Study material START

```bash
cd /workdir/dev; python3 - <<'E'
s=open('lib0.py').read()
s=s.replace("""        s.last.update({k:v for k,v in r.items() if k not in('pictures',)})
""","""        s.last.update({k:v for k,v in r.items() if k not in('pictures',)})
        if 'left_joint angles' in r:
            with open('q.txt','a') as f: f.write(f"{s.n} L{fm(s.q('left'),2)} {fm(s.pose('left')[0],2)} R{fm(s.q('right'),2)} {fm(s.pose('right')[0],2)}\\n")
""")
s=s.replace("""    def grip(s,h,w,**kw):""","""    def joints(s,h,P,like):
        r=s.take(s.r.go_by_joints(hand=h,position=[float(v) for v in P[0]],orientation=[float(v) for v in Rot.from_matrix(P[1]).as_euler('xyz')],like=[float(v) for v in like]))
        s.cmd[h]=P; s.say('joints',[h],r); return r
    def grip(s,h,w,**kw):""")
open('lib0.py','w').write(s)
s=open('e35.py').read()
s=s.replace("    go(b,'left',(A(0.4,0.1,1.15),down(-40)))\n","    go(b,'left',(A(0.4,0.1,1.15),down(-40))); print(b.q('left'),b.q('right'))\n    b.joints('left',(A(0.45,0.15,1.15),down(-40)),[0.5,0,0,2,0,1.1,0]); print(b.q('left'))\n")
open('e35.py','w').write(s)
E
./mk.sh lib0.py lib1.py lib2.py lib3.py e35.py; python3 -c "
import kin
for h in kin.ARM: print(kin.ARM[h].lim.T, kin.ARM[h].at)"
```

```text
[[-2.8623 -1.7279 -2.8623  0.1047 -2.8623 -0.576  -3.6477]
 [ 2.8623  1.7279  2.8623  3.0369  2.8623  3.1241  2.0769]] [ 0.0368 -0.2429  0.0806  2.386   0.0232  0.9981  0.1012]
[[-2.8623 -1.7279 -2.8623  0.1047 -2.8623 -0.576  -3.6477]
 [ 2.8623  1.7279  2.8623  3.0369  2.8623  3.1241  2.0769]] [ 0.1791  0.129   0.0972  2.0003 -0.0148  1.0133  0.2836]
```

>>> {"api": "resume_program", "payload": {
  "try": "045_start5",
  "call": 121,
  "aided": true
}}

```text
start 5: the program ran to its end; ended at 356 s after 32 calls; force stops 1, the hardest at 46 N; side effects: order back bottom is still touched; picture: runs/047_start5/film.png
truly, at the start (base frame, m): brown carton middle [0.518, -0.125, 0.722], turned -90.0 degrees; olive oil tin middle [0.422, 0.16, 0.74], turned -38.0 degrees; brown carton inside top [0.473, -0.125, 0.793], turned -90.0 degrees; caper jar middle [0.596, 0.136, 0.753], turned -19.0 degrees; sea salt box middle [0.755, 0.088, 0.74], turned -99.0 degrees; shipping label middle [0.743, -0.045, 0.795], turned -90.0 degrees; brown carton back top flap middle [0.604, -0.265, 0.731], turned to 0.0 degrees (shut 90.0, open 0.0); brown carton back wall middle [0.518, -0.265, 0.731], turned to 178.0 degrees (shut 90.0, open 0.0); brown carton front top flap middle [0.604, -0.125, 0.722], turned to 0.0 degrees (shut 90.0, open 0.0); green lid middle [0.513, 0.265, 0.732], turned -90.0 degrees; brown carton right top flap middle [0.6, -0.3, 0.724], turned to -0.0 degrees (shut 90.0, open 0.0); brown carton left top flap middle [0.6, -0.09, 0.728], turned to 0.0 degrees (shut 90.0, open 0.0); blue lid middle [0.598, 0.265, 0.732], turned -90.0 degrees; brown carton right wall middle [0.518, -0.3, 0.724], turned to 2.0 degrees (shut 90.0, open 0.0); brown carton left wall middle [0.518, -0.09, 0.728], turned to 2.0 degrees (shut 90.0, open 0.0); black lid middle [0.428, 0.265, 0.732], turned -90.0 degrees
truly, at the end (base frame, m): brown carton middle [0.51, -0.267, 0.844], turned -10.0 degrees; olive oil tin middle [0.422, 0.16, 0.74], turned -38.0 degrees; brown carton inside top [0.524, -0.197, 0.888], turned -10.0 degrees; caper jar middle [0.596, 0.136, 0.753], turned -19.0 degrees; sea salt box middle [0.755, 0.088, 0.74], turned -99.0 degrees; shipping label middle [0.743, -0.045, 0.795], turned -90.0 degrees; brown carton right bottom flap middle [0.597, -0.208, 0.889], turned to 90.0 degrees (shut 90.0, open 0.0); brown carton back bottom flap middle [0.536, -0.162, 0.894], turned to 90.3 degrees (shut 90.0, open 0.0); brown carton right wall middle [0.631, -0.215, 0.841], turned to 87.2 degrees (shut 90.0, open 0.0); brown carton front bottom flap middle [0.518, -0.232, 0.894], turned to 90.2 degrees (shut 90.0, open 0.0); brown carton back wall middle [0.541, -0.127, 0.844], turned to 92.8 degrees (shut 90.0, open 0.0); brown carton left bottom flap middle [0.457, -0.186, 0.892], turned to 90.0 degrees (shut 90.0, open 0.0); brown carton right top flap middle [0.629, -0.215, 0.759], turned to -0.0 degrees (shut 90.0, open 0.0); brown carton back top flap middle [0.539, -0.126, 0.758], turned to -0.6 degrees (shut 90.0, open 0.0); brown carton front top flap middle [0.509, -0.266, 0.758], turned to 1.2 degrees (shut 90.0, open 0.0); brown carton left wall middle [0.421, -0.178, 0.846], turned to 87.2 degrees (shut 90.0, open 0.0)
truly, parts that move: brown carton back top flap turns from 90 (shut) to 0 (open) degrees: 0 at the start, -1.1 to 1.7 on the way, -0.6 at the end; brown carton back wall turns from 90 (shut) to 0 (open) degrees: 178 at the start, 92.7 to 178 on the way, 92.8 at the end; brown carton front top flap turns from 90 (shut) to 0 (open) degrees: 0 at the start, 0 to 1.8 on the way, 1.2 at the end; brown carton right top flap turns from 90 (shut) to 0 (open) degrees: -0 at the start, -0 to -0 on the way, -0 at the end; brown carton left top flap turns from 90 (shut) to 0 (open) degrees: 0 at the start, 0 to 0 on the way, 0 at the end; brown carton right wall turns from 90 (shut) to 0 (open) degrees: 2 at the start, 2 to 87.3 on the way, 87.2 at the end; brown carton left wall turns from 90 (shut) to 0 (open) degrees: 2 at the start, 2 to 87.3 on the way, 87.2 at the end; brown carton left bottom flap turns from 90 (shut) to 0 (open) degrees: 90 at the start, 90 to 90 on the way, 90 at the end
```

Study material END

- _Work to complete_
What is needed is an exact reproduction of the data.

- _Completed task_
```bash
cd /workdir/dev; python3 - <<'E'
s=open('lib0.py').read()
s=s.replace("""        s.last.update({k:v for k,v in r.items() if k not in('pictures',)})
""","""        s.last.update({k:v for k,v in r.items() if k not in('pictures',)})
        if 'left_joint angles' in r:
            with open('q.txt','a') as f: f.write(f"{s.n} L{fm(s.q('left'),2)} {fm(s.pose('left')[0],2)} R{fm(s.q('right'),2)} {fm(s.pose('right')[0],2)}\\n")
""")
s=s.replace("""    def grip(s,h,w,**kw):""","""    def joints(s,h,P,like):
        r=s.take(s.r.go_by_joints(hand=h,position=[float(v) for v in P[0]],orientation=[float(v) for v in Rot.from_matrix(P[1]).as_euler('xyz')],like=[float(v) for v in like]))
        s.cmd[h]=P; s.say('joints',[h],r); return r
    def grip(s,h,w,**kw):""")
open('lib0.py','w').write(s)
s=open('e35.py').read()
s=s.replace("    go(b,'left',(A(0.4,0.1,1.15),down(-40)))\n","    go(b,'left',(A(0.4,0.1,1.15),down(-40))); print(b.q('left'),b.q('right'))\n    b.joints('left',(A(0.45,0.15,1.15),down(-40)),[0.5,0,0,2,0,1.1,0]); print(b.q('left'))\n")
open('e35.py','w').write(s)
E
./mk.sh lib0.py lib1.py lib2.py lib3.py e35.py; python3 -c "
import kin
for h in kin.ARM: print(kin.ARM[h].lim.T, kin.ARM[h].at)"
```

```text
[[-2.8623 -1.7279 -2.8623  0.1047 -2.8623 -0.576  -3.6477]
 [ 2.8623  1.7279  2.8623  3.0369  2.8623  3.1241  2.0769]] [ 0.0368 -0.2429  0.0806  2.386   0.0232  0.9981  0.1012]
[[-2.8623 -1.7279 -2.8623  0.1047 -2.8623 -0.576  -3.6477]
 [ 2.8623  1.7279  2.8623  3.0369  2.8623  3.1241  2.0769]] [ 0.1791  0.129   0.0972  2.0003 -0.0148  1.0133  0.2836]
```

>>> {"api": "resume_program", "payload": {
  "try": "045_start5",
  "call": 121,
  "aided": true
}}

```text
start 5: the program ran to its end; ended at 356 s after 32 calls; force stops 1, the hardest at 46 N; side effects: order back bottom is still touched; picture: runs/047_start5/film.png
truly, at the start (base frame, m): brown carton middle [0.518, -0.125, 0.722], turned -90.0 degrees; olive oil tin middle [0.422, 0.16, 0.74], turned -38.0 degrees; brown carton inside top [0.473, -0.125, 0.793], turned -90.0 degrees; caper jar middle [0.596, 0.136, 0.753], turned -19.0 degrees; sea salt box middle [0.755, 0.088, 0.74], turned -99.0 degrees; shipping label middle [0.743, -0.045, 0.795], turned -90.0 degrees; brown carton back top flap middle [0.604, -0.265, 0.731], turned to 0.0 degrees (shut 90.0, open 0.0); brown carton back wall middle [0.518, -0.265, 0.731], turned to 178.0 degrees (shut 90.0, open 0.0); brown carton front top flap middle [0.604, -0.125, 0.722], turned to 0.0 degrees (shut 90.0, open 0.0); green lid middle [0.513, 0.265, 0.732], turned -90.0 degrees; brown carton right top flap middle [0.6, -0.3, 0.724], turned to -0.0 degrees (shut 90.0, open 0.0); brown carton left top flap middle [0.6, -0.09, 0.728], turned to 0.0 degrees (shut 90.0, open 0.0); blue lid middle [0.598, 0.265, 0.732], turned -90.0 degrees; brown carton right wall middle [0.518, -0.3, 0.724], turned to 2.0 degrees (shut 90.0, open 0.0); brown carton left wall middle [0.518, -0.09, 0.728], turned to 2.0 degrees (shut 90.0, open 0.0); black lid middle [0.428, 0.265, 0.732], turned -90.0 degrees
truly, at the end (base frame, m): brown carton middle [0.51, -0.267, 0.844], turned -10.0 degrees; olive oil tin middle [0.422, 0.16, 0.74], turned -38.0 degrees; brown carton inside top [0.524, -0.197, 0.888], turned -10.0 degrees; caper jar middle [0.596, 0.136, 0.753], turned -19.0 degrees; sea salt box middle [0.755, 0.088, 0.74], turned -99.0 degrees; shipping label middle [0.743, -0.045, 0.795], turned -90.0 degrees; brown carton right bottom flap middle [0.597, -0.208, 0.889], turned to 90.0 degrees (shut 90.0, open 0.0); brown carton back bottom flap middle [0.536, -0.162, 0.894], turned to 90.3 degrees (shut 90.0, open 0.0); brown carton right wall middle [0.631, -0.215, 0.841], turned to 87.2 degrees (shut 90.0, open 0.0); brown carton front bottom flap middle [0.518, -0.232, 0.894], turned to 90.2 degrees (shut 90.0, open 0.0); brown carton back wall middle [0.541, -0.127, 0.844], turned to 92.8 degrees (shut 90.0, open 0.0); brown carton left bottom flap middle [0.457, -0.186, 0.892], turned to 90.0 degrees (shut 90.0, open 0.0); brown carton right top flap middle [0.629, -0.215, 0.759], turned to -0.0 degrees (shut 90.0, open 0.0); brown carton back top flap middle [0.539, -0.126, 0.758], turned to -0.6 degrees (shut 90.0, open 0.0); brown carton front top flap middle [0.509, -0.266, 0.758], turned to 1.2 degrees (shut 90.0, open 0.0); brown carton left wall middle [0.421, -0.178, 0.846], turned to 87.2 degrees (shut 90.0, open 0.0)
truly, parts that move: brown carton back top flap turns from 90 (shut) to 0 (open) degrees: 0 at the start, -1.1 to 1.7 on the way, -0.6 at the end; brown carton back wall turns from 90 (shut) to 0 (open) degrees: 178 at the start, 92.7 to 178 on the way, 92.8 at the end; brown carton front top flap turns from 90 (shut) to 0 (open) degrees: 0 at the start, 0 to 1.8 on the way, 1.2 at the end; brown carton right top flap turns from 90 (shut) to 0 (open) degrees: -0 at the start, -0 to -0 on the way, -0 at the end; brown carton left top flap turns from 90 (shut) to 0 (open) degrees: 0 at the start, 0 to 0 on the way, 0 at the end; brown carton right wall turns from 90 (shut) to 0 (open) degrees: 2 at the start, 2 to 87.3 on the way, 87.2 at the end; brown carton left wall turns from 90 (shut) to 0 (open) degrees: 2 at the start, 2 to 87.3 on the way, 87.2 at the end; brown carton left bottom flap turns from 90 (shut) to 0 (open) degrees: 90 at the start, 90 to 90 on the way, 90 at the end
```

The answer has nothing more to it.